On the issue that actually got the case to the Supreme Court -- the Ninth Circuit's holding that the principal was personally liable for damages for suspending student Joseph Frederick -- there was unanimity: no liability. If the Ninth Circuit had not gone that far in its opinion last Spring, it is quite possible this case never would have got to the Supreme Court.

The extreme position taken by the principal and school board (the petitioners in the case, represented by Kenneth Starr, former Whitewater Independent Counsel who investigated President Bill Clinton and found Monica Lewinsky), and supported by the Federal government, that "the First Amendment permits public school officials to censor any student speech that interferes with a school's 'educational mission'" was rejected. (concurring opinion of Justice Alito).

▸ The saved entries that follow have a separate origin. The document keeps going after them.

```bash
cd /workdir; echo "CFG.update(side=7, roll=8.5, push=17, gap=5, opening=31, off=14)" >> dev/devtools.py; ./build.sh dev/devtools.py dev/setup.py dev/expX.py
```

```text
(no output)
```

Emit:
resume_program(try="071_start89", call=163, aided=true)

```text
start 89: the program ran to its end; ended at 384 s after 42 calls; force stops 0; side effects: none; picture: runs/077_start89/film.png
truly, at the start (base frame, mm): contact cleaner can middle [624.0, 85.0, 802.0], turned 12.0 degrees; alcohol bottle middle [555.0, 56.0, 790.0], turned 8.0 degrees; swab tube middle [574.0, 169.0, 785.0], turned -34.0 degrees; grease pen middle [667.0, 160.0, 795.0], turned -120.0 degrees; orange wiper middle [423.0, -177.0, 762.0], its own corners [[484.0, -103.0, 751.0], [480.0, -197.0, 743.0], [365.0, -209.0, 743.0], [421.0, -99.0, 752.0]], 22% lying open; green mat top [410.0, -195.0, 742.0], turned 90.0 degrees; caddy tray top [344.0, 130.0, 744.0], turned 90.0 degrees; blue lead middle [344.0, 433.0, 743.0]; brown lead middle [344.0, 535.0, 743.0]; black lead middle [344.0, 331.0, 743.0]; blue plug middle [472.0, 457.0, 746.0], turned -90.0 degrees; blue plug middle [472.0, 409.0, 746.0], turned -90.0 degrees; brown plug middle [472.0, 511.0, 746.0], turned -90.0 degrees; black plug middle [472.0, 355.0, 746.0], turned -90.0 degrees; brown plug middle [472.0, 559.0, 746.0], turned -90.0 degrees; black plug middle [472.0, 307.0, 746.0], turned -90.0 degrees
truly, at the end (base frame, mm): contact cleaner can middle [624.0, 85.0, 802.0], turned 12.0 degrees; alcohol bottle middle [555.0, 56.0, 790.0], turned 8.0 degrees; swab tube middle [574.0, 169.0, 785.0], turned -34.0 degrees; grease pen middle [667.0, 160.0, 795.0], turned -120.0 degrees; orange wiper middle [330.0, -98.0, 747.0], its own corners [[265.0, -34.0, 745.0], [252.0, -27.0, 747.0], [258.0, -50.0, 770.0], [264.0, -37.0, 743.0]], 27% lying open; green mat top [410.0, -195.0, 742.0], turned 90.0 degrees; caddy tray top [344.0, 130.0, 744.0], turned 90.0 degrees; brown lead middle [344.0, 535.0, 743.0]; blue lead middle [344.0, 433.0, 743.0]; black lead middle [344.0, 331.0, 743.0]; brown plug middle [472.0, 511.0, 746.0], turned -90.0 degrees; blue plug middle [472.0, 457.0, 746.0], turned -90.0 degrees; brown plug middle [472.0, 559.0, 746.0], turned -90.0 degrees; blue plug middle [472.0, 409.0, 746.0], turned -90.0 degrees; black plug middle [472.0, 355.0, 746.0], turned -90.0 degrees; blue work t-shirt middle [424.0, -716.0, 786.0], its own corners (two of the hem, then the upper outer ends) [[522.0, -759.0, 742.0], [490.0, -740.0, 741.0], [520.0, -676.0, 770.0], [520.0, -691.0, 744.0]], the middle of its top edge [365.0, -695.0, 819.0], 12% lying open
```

Justice Stevens dissented (joined by Souter and Ginsburg). Stevens would allow advocacy of drug use. "It is also perfectly clear that 'promoting illegal drug use,' comes nowhere close to proscribable 'incitement to imminent lawless action.' Brandenburg, 395 U.S., at 447. Encouraging drug use might well increase the likelihood that a listener will try an illegal drug, but that hardly justifies censorship..."

Justice Thomas would have overruled the seminal case of Tinker v. Des Moines Independent Community School Dist., 393 U.S. 503 (1969) that ruled that student may wear armbands to protest the Vietnam War. Thomas conducts an historical analysis of the rights of students in the Eighteenth and Nineteenth Century and finds that at the time of either the First Amendment or the Fourteenth Amendment there was no right of students to speak, and that teachers and schools had very broad powers to discipline and punish students who were disobedient or disorderly.

Justice Breyer would have restricted the ruling to the issue of the principal's liability and not ruled on the First Amendment question.